Kinan menutup pintu kamar Nyonya Rose dengan hati-hati. Saat hendak memutar badan, sosok tegap itu berdiri di hadapannya, hingga membuat Kinan tidak sengaja menabrak dada Shaka. Kedua tangan Shaka mencekal lengan Kinan erat.

 "Bagus ya, kamu nggak melaporkan detail semalam pada Oma," kekeh Shaka. Ia terus mencekal kedua lengan Kinan meskipun gadis itu dengan sekuat tenaga berusaha untuk melepaskan diri.

"Saya tidak ingin membahayakan kesehatan Nyonya Besar dengan melaporkan perbuatan Tuan. Tolong lepaskan saya." Kinan hampir putus asa karena cekalan tangan Shaka begitu kuat.

 

"Bagus. Artinya, aku bisa berbuat yang lebih dari semalam. Seperti ini contohnya ...." Shaka mendekatkan wajahnya ke arah Kinan.

"Tuan mau ap ... mmmph!" Mulut Kinan dibungkam dengan bibir Shaka. Gadis itu terkejut bukan main.

Plak

Satu tamparan Kinan mendarat di pipi Shaka, begitu ia bisa melepaskan diri dari cekalan pria itu.

Kinan menatap Shaka nanar.
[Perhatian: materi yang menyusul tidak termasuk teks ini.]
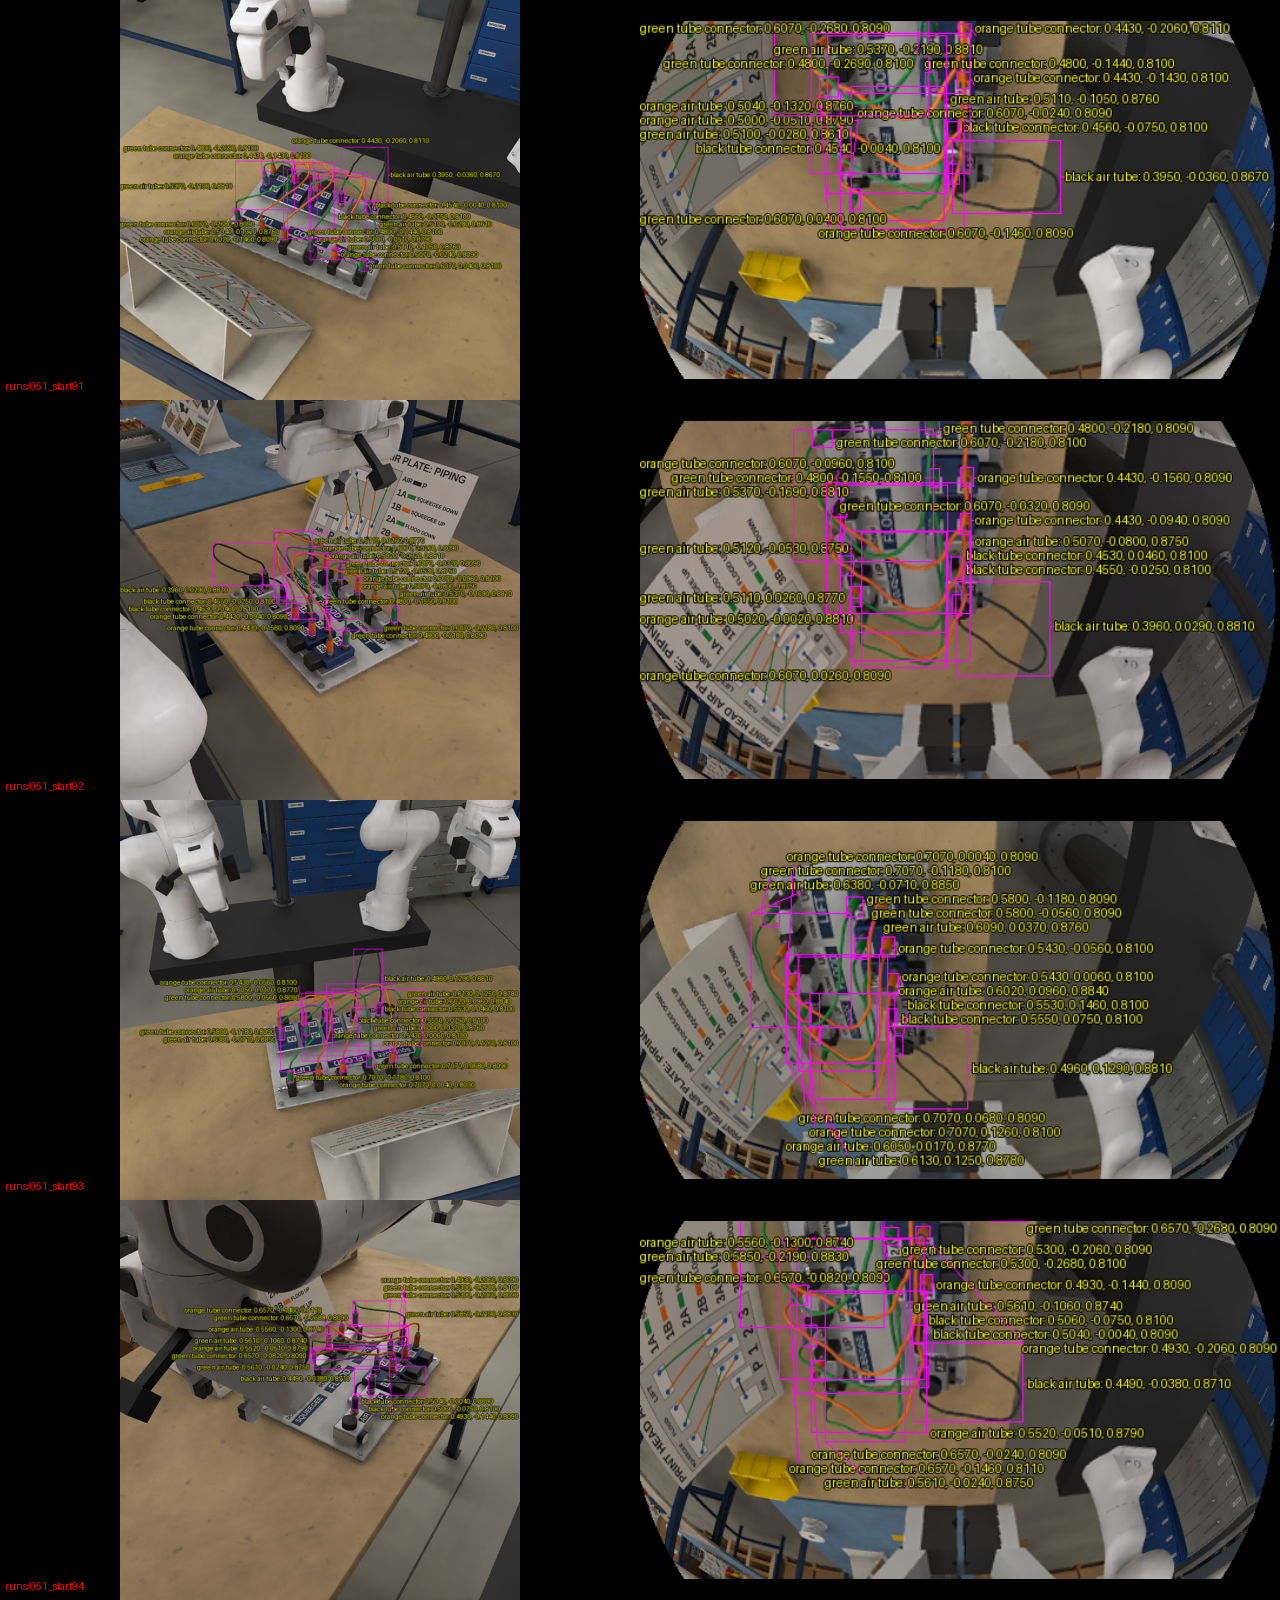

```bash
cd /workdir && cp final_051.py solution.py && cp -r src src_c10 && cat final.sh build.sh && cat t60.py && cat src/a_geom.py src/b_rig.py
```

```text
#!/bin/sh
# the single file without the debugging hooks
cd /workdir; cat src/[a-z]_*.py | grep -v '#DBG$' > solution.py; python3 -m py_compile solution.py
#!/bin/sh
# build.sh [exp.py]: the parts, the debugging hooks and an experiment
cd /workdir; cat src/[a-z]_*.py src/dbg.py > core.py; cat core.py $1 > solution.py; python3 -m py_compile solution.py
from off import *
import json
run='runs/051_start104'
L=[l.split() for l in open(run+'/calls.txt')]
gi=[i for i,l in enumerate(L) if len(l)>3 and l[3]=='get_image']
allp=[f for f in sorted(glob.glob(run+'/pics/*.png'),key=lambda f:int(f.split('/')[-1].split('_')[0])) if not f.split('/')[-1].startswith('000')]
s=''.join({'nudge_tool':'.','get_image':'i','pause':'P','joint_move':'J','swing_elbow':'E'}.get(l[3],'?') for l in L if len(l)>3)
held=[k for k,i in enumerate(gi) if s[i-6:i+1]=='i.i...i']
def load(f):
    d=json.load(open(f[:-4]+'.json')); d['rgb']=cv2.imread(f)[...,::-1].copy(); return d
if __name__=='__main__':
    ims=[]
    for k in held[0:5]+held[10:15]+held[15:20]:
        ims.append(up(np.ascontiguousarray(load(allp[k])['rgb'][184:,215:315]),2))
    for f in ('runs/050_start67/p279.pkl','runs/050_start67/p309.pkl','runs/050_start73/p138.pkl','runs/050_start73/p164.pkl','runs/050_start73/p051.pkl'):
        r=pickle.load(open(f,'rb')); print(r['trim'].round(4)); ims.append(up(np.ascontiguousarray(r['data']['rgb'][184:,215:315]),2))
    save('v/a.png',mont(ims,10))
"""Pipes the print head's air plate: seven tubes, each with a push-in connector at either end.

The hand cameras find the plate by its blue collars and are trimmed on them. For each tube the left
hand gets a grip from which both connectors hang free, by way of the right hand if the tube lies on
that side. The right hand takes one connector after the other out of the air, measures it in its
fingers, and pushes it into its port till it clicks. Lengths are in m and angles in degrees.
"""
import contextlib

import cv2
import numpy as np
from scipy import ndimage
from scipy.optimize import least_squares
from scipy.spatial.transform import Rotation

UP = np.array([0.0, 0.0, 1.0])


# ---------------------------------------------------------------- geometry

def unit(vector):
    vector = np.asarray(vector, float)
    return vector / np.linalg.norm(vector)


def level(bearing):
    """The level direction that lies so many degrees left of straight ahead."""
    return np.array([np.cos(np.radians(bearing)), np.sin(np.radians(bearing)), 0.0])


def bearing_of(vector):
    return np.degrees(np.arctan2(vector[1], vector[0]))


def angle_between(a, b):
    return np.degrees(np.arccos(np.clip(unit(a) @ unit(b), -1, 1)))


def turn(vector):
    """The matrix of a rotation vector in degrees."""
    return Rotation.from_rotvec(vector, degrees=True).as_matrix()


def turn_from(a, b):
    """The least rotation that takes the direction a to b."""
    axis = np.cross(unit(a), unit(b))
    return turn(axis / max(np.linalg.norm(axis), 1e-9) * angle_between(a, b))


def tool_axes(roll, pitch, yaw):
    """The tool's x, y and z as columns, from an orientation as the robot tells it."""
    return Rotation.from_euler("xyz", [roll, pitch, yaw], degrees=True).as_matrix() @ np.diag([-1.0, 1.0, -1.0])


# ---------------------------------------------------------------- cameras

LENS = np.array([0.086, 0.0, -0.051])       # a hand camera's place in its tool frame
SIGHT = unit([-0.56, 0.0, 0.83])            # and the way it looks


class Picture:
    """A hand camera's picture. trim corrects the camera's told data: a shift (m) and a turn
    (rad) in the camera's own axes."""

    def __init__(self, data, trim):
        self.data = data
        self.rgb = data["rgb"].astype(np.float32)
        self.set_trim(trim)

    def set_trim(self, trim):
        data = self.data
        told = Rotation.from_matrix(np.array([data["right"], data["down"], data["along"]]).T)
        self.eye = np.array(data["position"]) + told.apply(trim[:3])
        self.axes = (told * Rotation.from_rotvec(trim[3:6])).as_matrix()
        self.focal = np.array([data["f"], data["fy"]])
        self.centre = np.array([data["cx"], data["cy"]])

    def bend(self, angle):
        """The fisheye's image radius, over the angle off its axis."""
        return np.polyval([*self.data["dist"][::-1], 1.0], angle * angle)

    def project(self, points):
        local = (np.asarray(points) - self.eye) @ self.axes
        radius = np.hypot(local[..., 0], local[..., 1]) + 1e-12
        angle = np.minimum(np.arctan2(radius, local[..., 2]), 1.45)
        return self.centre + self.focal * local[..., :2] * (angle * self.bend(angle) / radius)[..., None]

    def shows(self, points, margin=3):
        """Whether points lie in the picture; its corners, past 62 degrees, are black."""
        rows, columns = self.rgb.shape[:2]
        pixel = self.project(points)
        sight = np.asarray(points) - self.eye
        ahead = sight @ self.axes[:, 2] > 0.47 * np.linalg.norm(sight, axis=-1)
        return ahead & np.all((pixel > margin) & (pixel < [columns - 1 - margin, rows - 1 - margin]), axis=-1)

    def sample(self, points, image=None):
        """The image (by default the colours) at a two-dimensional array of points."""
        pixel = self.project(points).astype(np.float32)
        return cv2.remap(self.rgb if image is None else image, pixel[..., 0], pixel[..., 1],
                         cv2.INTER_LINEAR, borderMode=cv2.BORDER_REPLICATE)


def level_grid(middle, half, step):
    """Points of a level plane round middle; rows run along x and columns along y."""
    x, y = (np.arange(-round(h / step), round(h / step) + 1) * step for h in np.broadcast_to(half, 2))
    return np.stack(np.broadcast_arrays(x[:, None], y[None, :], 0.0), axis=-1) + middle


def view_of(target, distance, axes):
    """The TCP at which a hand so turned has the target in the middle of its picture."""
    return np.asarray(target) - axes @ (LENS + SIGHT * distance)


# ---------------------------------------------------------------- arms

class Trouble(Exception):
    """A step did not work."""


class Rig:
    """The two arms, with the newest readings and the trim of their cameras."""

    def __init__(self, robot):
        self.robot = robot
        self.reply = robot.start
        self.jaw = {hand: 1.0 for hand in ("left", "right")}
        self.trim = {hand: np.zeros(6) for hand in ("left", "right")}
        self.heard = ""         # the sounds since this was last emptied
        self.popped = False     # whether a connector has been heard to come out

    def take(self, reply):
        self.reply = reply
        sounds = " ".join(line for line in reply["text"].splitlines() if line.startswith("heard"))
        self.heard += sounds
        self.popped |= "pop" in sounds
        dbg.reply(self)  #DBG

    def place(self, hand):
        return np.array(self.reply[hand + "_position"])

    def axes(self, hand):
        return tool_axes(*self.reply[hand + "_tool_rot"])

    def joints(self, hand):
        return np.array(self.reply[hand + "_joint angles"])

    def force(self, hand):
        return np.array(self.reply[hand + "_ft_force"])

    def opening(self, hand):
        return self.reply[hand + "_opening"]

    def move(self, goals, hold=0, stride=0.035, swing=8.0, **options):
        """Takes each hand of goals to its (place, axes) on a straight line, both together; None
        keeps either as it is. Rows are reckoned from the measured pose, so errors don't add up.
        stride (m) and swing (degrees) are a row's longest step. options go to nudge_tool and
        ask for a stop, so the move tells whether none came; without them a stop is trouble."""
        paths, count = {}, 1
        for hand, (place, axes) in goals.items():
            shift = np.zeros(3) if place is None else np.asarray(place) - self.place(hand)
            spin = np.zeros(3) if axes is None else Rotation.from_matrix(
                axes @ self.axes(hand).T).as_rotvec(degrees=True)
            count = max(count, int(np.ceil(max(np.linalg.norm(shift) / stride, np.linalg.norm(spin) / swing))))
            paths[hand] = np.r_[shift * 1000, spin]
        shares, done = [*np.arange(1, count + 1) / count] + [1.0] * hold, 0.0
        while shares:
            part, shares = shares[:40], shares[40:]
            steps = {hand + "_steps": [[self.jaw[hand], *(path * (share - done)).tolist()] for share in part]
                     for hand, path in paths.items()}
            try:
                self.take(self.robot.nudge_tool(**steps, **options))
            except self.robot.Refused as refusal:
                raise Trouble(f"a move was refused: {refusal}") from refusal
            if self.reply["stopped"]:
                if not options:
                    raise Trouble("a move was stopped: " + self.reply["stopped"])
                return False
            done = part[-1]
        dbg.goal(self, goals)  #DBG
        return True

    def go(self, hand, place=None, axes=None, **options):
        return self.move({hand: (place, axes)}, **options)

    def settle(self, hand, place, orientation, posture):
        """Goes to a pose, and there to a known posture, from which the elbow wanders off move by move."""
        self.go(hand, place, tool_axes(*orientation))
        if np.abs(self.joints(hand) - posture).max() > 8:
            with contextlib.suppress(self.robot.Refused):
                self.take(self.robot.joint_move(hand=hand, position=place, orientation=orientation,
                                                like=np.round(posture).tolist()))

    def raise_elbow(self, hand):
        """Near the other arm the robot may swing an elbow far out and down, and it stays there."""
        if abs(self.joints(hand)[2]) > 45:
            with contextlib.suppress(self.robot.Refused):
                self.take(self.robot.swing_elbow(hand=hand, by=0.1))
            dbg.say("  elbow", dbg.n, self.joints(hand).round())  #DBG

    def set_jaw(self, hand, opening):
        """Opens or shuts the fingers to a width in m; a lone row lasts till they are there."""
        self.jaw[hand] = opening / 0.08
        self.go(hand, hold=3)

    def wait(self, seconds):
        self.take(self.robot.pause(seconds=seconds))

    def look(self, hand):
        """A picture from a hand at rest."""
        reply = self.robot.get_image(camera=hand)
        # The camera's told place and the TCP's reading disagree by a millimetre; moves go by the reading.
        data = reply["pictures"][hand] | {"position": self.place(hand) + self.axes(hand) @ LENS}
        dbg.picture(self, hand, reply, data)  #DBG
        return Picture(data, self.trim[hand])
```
Ia cukup terkejut dengan keberaniannya menampar Tuan Muda Adiwiguna. Entah apa yang merasukinya barusan. Yang jelas, saat bibir Shaka tiba-tiba bersentuhan dengan bibirnya, darahnya mendidih dan amarahnya meluap. 

Shaka tertawa seraya mengelus pipinya yang kini memerah. Bukan tawa senang tentunya, namun lebih kepada tawa miris dan syok.

 Dia baru saja ditampar seorang perempuan, yang bahkan seorang perempuan biasa. Harga dirinya benar-benar terinjak-injak. Seorang Shaka Adiwiguna, putra dan pewaris tunggal keluarga Adiwiguna, ditampar perawat neneknya sendiri. 

Keduanya saling menatap dengan perasaan masing-masing yang tercampur aduk. Di sisi Shaka, tentu saja ia marah. Sementara di sisi Kinan, gadis itu merasa puas sekaligus takut. Sepertinya ia baru saja menabuhkan genderang perang dengan Shaka.